Vision-Language-Action (VLA) models have recently achieved remarkable progress in robotic perception and control, yet most existing approaches primarily rely on VLM trained using 2D images, which limits their spatial understanding and action grounding in complex 3D environments. To address this limitation, we propose a novel framework that integrates depth estimation into VLA models to enrich 3D feature representations. Specifically, we employ a depth estimation baseline called VGGT to extract geometry-aware 3D cues from standard RGB inputs, enabling efficient utilization of existing large-scale 2D datasets while implicitly recovering 3D structural information. To further enhance the reliability of these depth-derived features, we introduce a new module called action assistant, which constrains the learned 3D representations with action priors and ensures their consistency with downstream control tasks. By fusing the enhanced 3D features with conventional 2D visual tokens, our approach significantly improves the generalization ability and robustness of VLA models. Experimental results demonstrate that the proposed method not only strengthens perception in geometrically ambiguous scenarios but also leads to superior action prediction accuracy. This work highlights the potential of depth-driven data augmentation and auxiliary expert supervision for bridging the gap between 2D observations and 3D-aware decision-making in robotic systems.
Paper Structure (11 sections, 2 equations, 5 figures, 1 table)

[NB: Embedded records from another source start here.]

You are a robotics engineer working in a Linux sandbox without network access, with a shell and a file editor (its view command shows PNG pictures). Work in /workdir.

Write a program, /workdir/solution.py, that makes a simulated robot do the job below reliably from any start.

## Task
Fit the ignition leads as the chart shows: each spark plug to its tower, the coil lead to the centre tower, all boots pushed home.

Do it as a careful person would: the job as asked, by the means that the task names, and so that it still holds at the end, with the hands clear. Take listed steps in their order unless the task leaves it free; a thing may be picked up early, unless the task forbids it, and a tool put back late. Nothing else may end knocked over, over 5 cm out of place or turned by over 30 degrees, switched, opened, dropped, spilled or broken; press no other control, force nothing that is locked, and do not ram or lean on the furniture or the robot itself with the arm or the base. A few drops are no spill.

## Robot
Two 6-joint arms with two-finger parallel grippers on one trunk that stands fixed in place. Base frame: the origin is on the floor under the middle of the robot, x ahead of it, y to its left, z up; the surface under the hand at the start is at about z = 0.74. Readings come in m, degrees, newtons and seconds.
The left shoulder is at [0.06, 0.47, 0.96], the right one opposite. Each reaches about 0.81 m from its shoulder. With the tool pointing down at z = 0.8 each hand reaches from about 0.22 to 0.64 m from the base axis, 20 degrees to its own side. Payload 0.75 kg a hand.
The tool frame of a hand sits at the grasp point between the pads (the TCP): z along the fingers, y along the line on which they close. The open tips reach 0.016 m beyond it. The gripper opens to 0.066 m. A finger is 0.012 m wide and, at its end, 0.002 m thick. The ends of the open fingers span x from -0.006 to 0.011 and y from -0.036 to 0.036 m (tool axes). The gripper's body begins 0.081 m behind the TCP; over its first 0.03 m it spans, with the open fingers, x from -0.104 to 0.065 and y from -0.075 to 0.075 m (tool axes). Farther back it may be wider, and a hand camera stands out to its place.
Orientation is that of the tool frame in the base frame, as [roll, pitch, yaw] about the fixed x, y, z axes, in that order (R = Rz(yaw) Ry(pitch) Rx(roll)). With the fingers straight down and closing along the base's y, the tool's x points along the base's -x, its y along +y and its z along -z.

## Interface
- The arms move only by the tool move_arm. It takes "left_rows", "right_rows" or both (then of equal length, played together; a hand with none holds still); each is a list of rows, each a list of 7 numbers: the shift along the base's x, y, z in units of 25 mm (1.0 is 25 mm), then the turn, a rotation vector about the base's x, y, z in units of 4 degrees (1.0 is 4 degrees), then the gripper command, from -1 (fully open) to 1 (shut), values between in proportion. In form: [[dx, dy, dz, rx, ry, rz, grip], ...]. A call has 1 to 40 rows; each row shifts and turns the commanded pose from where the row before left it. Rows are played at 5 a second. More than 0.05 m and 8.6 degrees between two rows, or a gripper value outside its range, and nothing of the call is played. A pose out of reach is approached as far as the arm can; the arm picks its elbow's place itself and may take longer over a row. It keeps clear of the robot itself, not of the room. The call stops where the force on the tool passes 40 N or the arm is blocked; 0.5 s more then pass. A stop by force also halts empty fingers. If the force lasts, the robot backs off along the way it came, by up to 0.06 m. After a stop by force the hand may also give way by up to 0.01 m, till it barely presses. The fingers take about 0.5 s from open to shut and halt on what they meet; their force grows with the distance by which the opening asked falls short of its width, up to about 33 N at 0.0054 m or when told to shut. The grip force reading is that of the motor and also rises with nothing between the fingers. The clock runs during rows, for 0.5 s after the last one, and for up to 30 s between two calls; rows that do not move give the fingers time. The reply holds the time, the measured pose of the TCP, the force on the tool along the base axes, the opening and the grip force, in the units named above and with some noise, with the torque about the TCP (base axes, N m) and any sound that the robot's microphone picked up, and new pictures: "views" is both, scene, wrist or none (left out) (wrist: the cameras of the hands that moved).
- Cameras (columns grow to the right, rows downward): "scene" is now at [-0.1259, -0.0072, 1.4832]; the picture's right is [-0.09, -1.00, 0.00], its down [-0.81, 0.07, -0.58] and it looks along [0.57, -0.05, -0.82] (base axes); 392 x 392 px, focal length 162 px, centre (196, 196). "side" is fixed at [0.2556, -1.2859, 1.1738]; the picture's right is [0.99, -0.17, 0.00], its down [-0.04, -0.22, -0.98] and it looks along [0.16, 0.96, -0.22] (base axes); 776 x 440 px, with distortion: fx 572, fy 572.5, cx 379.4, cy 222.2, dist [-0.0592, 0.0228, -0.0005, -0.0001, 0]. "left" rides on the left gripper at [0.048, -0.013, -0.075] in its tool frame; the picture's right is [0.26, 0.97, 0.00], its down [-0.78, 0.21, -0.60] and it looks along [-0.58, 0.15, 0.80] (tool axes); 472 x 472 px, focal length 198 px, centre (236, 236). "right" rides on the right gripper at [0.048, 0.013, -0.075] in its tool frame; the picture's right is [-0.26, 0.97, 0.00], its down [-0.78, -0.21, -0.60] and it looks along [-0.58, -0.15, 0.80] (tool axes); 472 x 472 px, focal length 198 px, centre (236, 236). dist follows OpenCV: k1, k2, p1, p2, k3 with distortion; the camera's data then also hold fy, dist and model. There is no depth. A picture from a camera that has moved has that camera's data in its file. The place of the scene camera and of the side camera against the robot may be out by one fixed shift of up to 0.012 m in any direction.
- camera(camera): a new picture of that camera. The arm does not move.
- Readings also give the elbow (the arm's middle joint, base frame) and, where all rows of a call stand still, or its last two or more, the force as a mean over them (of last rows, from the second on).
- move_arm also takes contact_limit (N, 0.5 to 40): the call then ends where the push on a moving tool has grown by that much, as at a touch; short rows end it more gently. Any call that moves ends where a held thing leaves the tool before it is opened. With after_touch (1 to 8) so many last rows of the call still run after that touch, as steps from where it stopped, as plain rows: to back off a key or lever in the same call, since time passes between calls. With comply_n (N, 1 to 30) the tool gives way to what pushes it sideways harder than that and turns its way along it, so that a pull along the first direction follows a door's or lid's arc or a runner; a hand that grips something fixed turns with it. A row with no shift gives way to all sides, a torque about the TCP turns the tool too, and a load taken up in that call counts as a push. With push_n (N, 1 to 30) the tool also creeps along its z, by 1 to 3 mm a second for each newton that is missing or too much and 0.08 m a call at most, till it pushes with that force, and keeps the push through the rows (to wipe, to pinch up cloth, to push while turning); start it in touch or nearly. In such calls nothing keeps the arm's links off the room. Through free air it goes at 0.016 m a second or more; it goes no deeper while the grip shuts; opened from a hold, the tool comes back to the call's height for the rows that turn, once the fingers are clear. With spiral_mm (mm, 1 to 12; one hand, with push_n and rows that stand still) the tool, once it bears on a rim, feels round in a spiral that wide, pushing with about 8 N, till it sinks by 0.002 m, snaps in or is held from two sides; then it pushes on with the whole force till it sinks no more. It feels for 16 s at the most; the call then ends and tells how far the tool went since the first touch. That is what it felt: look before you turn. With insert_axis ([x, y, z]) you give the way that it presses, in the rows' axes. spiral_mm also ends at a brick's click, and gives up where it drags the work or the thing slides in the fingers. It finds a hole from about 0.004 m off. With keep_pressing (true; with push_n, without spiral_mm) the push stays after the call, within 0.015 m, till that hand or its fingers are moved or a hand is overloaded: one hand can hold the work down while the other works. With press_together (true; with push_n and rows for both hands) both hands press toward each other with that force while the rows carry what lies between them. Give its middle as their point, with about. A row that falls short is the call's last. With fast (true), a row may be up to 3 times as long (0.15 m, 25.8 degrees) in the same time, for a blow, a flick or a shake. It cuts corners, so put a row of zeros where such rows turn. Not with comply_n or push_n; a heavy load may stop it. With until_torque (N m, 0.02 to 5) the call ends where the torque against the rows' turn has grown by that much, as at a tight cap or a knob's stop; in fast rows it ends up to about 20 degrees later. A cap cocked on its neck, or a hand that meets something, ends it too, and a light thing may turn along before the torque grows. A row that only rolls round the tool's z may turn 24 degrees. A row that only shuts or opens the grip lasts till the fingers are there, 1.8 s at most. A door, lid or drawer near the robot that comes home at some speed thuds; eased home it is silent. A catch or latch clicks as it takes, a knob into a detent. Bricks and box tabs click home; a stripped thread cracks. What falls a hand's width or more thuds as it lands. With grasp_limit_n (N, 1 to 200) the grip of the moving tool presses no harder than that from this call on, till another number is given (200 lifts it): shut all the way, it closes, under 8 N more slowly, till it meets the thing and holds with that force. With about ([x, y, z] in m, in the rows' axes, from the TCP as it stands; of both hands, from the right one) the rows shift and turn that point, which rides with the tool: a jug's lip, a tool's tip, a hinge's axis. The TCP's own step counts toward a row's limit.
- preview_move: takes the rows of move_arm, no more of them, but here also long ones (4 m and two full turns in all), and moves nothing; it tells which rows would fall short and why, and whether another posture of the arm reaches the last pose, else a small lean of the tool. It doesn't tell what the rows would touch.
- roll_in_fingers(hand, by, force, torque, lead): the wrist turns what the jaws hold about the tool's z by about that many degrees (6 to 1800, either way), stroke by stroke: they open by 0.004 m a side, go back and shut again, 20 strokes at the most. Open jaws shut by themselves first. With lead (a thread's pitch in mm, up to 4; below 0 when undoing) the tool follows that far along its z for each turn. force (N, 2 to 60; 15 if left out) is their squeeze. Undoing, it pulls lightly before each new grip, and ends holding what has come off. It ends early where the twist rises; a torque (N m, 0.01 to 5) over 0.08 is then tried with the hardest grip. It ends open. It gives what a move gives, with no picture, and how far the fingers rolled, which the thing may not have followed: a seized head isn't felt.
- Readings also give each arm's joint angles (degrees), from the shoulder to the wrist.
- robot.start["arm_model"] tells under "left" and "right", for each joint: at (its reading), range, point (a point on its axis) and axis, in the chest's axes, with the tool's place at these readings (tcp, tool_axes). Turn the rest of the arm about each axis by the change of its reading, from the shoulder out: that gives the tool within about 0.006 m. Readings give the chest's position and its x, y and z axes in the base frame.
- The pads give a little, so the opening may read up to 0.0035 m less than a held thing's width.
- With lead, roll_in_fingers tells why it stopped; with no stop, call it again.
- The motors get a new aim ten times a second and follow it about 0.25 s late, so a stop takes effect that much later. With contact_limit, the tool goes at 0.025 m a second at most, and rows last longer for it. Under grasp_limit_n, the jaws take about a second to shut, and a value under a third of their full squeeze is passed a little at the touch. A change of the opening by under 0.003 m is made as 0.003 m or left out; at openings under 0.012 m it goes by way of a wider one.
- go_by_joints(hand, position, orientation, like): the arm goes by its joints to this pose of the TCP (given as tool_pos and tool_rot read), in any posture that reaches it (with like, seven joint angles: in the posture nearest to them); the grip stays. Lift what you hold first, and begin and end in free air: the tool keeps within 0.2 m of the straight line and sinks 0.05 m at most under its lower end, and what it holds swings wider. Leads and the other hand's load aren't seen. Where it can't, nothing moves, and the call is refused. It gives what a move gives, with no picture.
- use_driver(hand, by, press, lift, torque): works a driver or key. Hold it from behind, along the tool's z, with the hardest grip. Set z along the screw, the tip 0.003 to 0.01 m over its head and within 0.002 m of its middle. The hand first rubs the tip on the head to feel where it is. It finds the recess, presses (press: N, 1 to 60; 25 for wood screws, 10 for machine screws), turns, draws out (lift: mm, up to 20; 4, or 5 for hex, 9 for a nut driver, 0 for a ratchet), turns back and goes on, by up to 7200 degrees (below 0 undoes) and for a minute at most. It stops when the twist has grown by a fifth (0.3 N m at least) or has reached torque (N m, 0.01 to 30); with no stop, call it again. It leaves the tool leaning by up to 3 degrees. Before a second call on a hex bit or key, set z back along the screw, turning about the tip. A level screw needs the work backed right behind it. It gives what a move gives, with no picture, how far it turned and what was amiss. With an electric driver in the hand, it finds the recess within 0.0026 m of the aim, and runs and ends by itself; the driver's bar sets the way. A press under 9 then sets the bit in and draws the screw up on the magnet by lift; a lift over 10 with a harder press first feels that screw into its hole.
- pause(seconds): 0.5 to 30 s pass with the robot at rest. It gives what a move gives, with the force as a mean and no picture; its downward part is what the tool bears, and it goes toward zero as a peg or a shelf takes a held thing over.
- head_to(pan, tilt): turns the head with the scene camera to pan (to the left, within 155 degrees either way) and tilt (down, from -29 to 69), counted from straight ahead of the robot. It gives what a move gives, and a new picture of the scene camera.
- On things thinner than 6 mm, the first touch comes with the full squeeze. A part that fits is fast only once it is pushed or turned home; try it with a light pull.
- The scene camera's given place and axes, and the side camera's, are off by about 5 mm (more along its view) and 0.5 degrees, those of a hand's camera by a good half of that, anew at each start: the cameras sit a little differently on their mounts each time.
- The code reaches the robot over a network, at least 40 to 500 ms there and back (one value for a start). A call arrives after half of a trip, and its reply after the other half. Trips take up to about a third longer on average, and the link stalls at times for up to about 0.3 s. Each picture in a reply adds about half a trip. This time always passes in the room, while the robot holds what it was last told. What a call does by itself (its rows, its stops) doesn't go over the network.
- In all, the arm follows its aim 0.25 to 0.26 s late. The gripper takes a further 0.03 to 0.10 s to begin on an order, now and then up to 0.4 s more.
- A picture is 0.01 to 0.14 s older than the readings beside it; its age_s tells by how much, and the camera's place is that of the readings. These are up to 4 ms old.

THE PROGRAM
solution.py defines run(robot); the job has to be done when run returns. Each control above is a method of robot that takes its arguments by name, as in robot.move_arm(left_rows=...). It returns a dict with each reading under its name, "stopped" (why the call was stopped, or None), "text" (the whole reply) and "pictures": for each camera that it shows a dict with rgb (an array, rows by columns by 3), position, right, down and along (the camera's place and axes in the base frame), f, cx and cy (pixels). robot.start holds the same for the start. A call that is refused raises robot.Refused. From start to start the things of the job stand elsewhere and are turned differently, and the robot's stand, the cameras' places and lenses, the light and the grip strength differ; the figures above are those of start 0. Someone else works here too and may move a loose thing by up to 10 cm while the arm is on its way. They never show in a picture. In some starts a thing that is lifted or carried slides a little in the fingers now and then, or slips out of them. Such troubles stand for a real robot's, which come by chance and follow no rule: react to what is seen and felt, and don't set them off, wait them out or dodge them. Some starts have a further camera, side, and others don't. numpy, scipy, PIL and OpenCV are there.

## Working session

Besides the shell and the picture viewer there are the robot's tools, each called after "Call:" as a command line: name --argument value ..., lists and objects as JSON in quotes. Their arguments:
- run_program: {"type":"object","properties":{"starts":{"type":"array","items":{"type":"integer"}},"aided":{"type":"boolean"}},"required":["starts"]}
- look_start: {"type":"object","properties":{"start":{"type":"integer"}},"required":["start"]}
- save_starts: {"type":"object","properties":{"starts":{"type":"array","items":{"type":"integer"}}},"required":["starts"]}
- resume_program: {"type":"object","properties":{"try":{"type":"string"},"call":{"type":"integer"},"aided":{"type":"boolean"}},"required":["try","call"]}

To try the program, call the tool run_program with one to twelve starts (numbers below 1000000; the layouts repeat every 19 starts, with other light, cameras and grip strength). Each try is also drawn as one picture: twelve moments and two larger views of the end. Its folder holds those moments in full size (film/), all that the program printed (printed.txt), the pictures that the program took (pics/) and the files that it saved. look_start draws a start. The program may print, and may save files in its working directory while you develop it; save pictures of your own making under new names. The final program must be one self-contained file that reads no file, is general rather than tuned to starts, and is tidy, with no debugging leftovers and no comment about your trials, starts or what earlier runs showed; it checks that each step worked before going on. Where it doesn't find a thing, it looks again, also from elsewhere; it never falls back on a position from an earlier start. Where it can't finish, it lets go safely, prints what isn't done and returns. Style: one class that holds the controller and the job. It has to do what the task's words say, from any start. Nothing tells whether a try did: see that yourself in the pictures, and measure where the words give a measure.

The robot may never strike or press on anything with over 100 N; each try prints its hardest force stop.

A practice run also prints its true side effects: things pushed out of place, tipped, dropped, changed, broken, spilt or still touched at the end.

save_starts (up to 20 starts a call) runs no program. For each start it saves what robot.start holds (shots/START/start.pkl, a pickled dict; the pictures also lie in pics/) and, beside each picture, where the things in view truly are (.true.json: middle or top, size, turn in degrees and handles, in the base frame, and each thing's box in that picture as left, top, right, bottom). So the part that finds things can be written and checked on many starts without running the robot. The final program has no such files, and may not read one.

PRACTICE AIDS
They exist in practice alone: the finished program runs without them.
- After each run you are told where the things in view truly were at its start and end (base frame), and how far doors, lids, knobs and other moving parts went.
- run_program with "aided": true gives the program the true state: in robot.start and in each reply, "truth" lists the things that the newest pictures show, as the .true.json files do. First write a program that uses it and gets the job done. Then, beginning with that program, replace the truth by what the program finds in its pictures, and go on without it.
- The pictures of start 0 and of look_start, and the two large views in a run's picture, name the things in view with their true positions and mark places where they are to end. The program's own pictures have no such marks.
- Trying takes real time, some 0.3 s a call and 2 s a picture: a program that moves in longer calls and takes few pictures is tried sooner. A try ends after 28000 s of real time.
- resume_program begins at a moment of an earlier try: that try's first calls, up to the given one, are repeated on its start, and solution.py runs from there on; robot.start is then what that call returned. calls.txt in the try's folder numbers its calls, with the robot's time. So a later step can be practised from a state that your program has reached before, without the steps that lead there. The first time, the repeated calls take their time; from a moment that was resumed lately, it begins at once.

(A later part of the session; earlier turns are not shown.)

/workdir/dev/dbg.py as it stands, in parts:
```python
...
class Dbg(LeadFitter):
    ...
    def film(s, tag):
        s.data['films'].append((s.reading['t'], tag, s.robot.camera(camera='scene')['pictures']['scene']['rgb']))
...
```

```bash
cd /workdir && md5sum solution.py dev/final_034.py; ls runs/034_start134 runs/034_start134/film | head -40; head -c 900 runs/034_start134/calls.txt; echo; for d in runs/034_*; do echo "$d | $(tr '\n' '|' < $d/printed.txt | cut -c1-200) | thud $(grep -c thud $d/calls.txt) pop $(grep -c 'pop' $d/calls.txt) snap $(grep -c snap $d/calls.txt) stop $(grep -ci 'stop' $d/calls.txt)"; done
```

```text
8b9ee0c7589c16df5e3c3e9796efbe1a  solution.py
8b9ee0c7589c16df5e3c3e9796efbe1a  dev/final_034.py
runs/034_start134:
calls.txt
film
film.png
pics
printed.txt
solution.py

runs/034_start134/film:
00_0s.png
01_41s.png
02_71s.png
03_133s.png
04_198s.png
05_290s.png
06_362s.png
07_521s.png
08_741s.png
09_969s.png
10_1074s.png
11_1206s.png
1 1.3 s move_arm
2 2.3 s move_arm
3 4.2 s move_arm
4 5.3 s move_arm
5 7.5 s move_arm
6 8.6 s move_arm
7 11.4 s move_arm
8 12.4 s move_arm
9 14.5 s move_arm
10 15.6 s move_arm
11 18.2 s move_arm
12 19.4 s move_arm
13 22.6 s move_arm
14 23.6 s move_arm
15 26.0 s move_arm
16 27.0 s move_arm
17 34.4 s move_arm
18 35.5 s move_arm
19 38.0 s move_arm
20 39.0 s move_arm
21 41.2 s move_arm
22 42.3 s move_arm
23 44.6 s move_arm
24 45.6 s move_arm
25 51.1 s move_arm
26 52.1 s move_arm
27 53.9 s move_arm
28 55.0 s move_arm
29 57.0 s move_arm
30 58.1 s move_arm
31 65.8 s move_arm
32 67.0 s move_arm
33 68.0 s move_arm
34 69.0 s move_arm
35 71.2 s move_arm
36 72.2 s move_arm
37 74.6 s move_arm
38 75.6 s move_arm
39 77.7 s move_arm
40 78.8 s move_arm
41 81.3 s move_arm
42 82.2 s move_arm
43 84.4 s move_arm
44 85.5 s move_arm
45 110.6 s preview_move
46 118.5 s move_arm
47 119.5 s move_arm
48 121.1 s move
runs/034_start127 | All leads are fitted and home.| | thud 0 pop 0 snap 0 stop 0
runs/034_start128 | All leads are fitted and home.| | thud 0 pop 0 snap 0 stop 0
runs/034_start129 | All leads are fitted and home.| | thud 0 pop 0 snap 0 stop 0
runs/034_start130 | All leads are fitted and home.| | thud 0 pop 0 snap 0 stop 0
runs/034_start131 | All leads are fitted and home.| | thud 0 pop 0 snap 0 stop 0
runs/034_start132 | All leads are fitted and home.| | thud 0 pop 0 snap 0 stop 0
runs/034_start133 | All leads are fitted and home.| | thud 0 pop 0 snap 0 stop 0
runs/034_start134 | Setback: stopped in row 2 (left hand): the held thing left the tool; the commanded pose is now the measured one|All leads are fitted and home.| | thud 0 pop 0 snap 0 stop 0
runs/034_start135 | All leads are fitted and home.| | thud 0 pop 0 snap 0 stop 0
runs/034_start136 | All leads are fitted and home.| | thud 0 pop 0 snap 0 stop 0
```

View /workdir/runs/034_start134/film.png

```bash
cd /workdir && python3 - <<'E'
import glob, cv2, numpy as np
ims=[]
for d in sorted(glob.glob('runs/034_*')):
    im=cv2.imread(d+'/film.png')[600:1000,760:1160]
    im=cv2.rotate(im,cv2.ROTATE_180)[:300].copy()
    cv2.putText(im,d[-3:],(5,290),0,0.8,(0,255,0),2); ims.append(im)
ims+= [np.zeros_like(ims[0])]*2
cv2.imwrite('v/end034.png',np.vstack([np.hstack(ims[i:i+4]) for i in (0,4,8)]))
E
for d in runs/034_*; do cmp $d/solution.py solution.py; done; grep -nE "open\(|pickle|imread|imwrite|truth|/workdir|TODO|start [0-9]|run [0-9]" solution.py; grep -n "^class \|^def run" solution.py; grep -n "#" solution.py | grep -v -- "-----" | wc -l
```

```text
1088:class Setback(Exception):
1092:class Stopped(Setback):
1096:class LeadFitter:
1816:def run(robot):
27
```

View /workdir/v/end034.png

This paper contains 11 sections, 2 equations, 5 figures, 1 table.

Figures (5)

  • Figure 1: The architecture comparison with different methods. (a) Gr00t bjorck2025gr00t: Only 2D visual features are used without explicit 3D reasoning. (b) PointVLA li2025pointvla: LiDAR-based point clouds are introduced but rely on specialized 3D sensors. (c) AugVLA-3D: Our AugVLA-3D leverages depth estimation to inject 3D structural features in a sensor-free manner, enabling scalable training and stronger 3D generalization.
  • Figure 2: Architecture of our proposed AugVLA-3D framework. The overall model design largely follows the GR00t backbone, while we introduce a dedicated 3D feature injection module to enhance the Action Expert with depth-derived geometric information. To ensure that the injected 3D features are aligned with task objectives without introducing excessive computational overhead, we further design an Action Assistant. This module is structurally consistent with the Action Expert but adopts a lightweight parameterization, effectively constraining the 3D features while keeping the additional cost minimal.
  • Figure 3: Illustrations of the five experimental tasks: Task 1: Place the wooden blocks into the corresponding plates; Task 2: Cover the duck toy with a tape; Task 3: Wipe the plates with a dishcloth; Task 4: Take out the cup and put in the block; Task 5: Place the cup and pour water into it.
  • Figure 4: Experimental results on real-life scenarios
  • Figure 5: Comparative experimental results between the AugVLA-3D and Gr00T models in complex manipulation scenarios with dexterous hands. The experiment involved two typical manipulation tasks: "pick up the cup and put it in a drawer, then close it" (rows 1-2) and "pick up a loaf of bread and put it in a pot" (rows 3-4). Each task consisted of six key action steps. To ensure fairness, the object layout, lighting conditions, and task instructions were kept consistent across all experimental scenarios. The results show that the AugVLA-3D model, which incorporates 3D spatial features, generally outperforms the Gr00T model in object positioning accuracy, motion trajectory smoothness, and task completion efficiency, validating the effectiveness of 3D features in improving robot manipulation intelligence.